DETAILED DESCRIPTION

[0026] Air is supplied to a fuel cell stack 10 via the air system of a fuel cell system 1 shown in FIG. 1. The air is taken from the environment and first supplied to an air filter 11 via an air supply path 2. Downstream of the air filter 11, a compressor 12 is integrated into the supply air path 2, because the electrochemical reaction in the fuel cells requires a certain mass air flow and a certain pressure level. Downstream of the compressor 12, a metering device 6 is arranged by means of which water can be injected into the supply air path 2 to humidify the air prior to entering the fuel cell stack 10. To further condition the air, a cooler 14 is provided downstream of the metering device. The humid exhaust air exiting the fuel cell stack 10 is discharged via an exhaust air path 3, into which a water separator 4 is integrated. With the aid of the water separator 4, the liquid water content contained in the exhaust air is separated. Downstream of the water separator 4, a turbine 13 is integrated into the exhaust air path 3, which is operatively connected to the compressor 12 and serves for energy recovery. In the case of a shutdown, fuel cell stack 10 may be disconnected from the air system by way of check valves 15, 16. Furthermore, a bypass path 17 with an integrated bypass valve 18 is provided for bypassing the fuel cell stack 10.

[0027] The metering device 6 is connected via a water line 7 to a water tank 5, into which the product water separated from the exhaust air by means of the water separator 4 is introduced. Product water produced on the anode side can also be introduced into the water tank 5, which is separated with the aid of a water separator 9 located on the anode side. For this purpose, only a drain valve 19 located on the water separator 9 must be opened.

[0028] If a sufficient amount of water is present in the water tank 5, it may be supplied to the metering device 6 with the aid of a pump 8. Using the metering device 6, a certain amount of water may then be injected into the supply air path for humidifying the air. The metering can be effected, for example with the aid of a metering valve 20 of the metering device 6.

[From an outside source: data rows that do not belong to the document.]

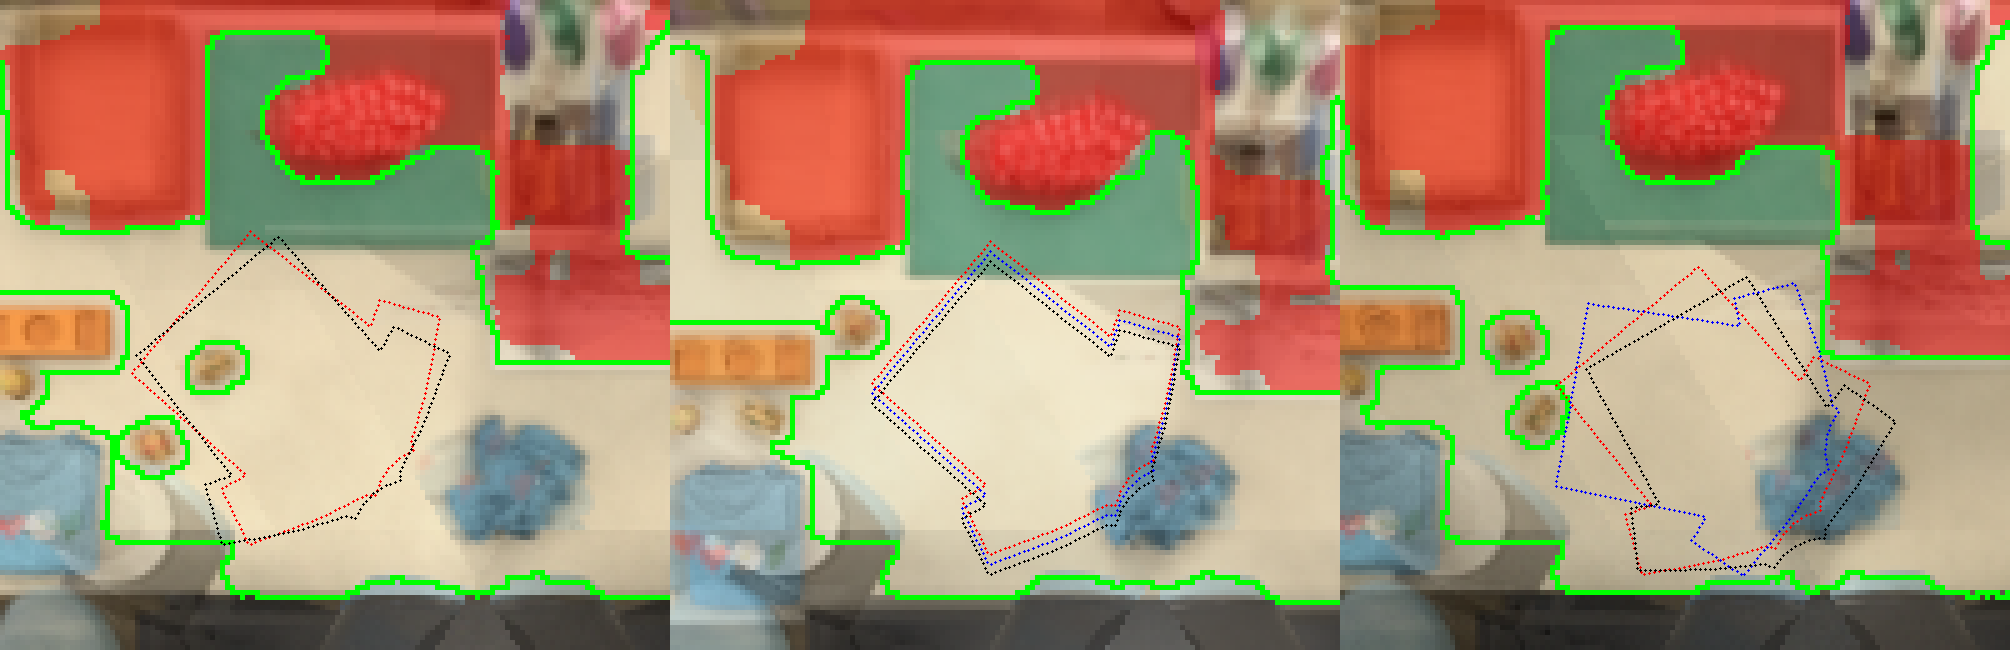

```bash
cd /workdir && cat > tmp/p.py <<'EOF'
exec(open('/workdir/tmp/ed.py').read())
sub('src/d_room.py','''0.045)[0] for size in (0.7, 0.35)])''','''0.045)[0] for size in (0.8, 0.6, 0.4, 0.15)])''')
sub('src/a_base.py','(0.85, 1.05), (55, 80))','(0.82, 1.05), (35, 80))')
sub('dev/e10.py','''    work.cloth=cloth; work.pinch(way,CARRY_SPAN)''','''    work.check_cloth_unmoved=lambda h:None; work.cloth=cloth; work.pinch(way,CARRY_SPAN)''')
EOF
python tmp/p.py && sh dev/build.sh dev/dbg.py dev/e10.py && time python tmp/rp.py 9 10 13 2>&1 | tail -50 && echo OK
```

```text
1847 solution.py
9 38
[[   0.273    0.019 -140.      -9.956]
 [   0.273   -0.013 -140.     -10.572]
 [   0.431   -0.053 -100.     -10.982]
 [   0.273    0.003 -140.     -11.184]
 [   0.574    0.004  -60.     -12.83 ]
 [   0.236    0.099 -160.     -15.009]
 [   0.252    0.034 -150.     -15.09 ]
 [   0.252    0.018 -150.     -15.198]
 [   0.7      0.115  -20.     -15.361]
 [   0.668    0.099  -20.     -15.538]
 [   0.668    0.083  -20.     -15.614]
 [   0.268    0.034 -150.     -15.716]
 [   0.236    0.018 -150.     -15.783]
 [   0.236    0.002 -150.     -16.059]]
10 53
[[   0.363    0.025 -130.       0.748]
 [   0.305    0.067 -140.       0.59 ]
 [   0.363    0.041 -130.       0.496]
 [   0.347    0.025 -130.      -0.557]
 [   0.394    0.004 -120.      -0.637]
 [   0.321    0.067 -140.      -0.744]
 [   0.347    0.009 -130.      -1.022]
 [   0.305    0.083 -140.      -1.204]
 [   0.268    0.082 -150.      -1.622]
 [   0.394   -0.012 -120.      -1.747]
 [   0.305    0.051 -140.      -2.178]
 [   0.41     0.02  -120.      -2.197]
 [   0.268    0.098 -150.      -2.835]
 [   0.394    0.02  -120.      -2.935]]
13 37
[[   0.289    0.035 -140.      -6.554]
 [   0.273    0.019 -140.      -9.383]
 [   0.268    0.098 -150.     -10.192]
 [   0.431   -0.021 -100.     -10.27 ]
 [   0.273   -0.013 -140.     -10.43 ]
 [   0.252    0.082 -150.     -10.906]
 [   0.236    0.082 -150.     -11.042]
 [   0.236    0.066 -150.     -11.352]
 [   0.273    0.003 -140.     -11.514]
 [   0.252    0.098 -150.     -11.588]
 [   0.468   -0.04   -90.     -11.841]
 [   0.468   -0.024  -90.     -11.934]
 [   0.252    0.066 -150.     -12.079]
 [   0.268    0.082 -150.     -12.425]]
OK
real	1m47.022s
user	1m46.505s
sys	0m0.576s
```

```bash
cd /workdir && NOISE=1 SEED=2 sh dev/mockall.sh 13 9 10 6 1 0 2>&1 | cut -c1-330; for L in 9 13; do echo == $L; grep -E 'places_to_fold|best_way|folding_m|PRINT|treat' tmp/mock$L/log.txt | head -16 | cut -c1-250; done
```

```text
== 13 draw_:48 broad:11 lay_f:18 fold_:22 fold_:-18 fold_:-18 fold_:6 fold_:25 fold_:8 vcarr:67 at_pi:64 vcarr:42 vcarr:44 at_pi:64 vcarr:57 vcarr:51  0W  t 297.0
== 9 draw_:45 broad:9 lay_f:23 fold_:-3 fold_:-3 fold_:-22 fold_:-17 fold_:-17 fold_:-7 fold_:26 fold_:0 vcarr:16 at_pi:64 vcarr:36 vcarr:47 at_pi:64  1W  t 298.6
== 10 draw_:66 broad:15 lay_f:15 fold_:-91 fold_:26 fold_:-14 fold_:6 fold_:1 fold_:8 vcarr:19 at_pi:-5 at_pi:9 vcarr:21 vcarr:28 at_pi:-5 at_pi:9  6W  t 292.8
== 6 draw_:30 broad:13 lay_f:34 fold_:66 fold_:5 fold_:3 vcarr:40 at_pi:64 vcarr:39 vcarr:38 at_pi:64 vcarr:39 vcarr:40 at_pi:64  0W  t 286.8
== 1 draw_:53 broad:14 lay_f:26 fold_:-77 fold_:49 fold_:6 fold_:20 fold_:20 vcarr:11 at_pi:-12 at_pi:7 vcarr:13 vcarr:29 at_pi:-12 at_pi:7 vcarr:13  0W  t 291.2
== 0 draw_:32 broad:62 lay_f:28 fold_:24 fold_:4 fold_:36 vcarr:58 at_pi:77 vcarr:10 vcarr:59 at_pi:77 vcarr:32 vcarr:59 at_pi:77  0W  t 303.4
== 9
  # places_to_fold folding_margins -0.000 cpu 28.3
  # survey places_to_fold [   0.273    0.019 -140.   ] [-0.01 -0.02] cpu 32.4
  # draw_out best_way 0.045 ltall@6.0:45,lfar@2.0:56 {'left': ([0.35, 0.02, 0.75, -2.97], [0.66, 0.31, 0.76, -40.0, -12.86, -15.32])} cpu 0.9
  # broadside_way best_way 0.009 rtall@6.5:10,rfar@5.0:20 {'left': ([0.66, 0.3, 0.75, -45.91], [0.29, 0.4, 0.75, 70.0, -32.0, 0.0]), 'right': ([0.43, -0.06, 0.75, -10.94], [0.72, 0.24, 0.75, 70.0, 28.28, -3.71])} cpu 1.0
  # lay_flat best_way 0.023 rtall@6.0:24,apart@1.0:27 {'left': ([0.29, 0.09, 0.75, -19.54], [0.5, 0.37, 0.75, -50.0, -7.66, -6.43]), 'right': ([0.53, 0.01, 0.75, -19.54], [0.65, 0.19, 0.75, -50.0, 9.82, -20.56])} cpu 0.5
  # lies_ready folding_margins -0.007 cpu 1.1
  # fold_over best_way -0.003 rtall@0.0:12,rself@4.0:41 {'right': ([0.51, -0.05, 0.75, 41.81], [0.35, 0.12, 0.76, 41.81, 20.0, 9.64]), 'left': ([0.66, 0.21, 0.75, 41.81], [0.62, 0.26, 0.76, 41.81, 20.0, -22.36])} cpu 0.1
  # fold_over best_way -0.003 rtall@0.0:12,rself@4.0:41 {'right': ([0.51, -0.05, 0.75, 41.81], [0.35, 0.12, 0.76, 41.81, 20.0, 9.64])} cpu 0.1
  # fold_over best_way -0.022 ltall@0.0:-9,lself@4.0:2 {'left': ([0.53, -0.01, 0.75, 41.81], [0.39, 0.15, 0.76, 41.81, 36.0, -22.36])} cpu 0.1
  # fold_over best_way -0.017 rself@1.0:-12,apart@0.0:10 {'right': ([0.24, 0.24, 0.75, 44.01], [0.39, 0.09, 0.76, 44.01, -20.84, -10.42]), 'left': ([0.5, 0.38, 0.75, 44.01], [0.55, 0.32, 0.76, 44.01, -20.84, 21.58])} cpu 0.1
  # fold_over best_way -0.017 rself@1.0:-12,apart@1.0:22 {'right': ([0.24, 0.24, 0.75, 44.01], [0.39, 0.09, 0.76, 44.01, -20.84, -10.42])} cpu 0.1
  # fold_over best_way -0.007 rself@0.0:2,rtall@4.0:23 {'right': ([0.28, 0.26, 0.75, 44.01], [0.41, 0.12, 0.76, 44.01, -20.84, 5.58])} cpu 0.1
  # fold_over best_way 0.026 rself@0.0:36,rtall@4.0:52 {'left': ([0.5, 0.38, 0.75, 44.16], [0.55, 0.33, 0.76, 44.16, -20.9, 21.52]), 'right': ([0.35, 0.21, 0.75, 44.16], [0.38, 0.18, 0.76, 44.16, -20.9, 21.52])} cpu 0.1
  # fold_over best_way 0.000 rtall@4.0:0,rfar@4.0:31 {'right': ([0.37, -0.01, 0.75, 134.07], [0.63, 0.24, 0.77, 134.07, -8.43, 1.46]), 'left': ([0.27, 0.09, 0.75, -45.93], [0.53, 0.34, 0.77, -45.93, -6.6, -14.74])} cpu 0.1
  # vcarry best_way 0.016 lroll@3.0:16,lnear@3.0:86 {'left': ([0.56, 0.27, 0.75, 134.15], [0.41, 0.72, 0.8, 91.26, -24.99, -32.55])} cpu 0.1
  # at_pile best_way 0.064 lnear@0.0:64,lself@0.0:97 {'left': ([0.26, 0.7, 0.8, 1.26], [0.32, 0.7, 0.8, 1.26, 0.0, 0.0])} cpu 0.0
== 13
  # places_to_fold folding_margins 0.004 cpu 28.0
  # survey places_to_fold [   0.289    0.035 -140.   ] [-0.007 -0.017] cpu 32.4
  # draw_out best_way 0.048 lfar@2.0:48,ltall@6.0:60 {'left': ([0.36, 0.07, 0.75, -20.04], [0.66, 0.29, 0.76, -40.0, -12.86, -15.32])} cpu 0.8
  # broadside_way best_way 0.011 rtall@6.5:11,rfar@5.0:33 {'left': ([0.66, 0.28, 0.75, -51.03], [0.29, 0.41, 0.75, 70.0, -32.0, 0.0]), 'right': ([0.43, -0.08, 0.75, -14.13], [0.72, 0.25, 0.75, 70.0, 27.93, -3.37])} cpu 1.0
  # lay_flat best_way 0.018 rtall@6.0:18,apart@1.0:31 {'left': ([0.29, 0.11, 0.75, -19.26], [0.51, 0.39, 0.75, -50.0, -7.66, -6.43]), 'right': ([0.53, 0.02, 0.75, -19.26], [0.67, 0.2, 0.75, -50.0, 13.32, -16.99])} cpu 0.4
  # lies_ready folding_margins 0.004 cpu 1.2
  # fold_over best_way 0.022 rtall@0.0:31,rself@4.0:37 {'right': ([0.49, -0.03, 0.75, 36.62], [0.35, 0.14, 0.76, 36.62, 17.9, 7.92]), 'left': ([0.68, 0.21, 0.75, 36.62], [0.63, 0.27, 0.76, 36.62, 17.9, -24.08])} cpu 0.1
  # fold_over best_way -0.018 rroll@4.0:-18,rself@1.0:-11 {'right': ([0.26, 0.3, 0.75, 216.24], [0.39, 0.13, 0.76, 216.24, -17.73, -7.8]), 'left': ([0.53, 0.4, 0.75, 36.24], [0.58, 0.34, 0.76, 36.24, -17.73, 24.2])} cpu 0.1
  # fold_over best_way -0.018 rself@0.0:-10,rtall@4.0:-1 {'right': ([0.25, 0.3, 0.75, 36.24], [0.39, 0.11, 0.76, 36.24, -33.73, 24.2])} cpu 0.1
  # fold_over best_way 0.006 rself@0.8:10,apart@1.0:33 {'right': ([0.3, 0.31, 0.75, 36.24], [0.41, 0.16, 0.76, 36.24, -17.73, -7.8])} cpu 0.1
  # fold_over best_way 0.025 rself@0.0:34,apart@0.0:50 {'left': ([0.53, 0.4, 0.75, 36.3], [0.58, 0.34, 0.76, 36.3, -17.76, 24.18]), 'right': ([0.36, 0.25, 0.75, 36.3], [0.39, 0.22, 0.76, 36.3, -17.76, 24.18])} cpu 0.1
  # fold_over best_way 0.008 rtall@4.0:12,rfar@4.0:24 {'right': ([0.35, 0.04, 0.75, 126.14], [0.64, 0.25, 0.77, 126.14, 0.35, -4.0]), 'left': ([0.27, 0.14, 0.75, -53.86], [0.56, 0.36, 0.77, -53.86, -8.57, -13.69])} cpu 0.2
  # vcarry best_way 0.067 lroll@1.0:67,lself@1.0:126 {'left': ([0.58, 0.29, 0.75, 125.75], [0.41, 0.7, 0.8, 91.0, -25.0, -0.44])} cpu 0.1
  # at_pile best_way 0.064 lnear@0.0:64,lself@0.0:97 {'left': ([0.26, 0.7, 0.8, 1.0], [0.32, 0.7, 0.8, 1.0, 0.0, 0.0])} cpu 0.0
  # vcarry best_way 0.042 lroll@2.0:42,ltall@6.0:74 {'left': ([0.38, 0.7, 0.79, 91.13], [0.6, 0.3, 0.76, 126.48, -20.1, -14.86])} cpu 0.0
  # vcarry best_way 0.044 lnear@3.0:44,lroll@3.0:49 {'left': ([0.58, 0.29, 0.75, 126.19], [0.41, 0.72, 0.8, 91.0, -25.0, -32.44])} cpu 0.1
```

[0029] The amount of water present in water tank 5 varies depending on the load, so that there is a risk that the product water produced, or the water supply stored in water tank 5, is not sufficient to meet the water demand required for humidifying the air. According to the present invention, the water supply is therefore controlled on a load-dependent basis via the temperature of the exhaust air in the exhaust air path. Particularly at low loads, the temperature of the exhaust air is lowered so that the liquid water content of the exhaust air increases. To lower the exhaust air temperature, preferably the coolant supply temperature of a cooling circuit (not shown) is reduced, which serves to remove the waste heat of the fuel cell stack 10 generated during operation. With the liquid water content of the exhaust air, the water supply in the water tank 5 also increases.

[0030] The relationship between the coolant supply temperature T.sub.K and the water supply W.sub.T in the water tank 5 is exemplarily illustrated in the diagram of FIG. 2b). When the temperature T.sub.K is temporarily lowered compared to a nominal value T.sub.nom, the water supply W.sub.T in the water tank 5 increases. Accordingly, the amount of product water produced on the cathode side (curve A) and the metering rate (curve B) will vary, as shown in the diagram of FIG. 2a). The additional curve C of FIG. 2a) indicates the amount of product water produced on the anode side. The curves were determined at low load, that is, at a power demand of about 20% (see FIG. 2c)).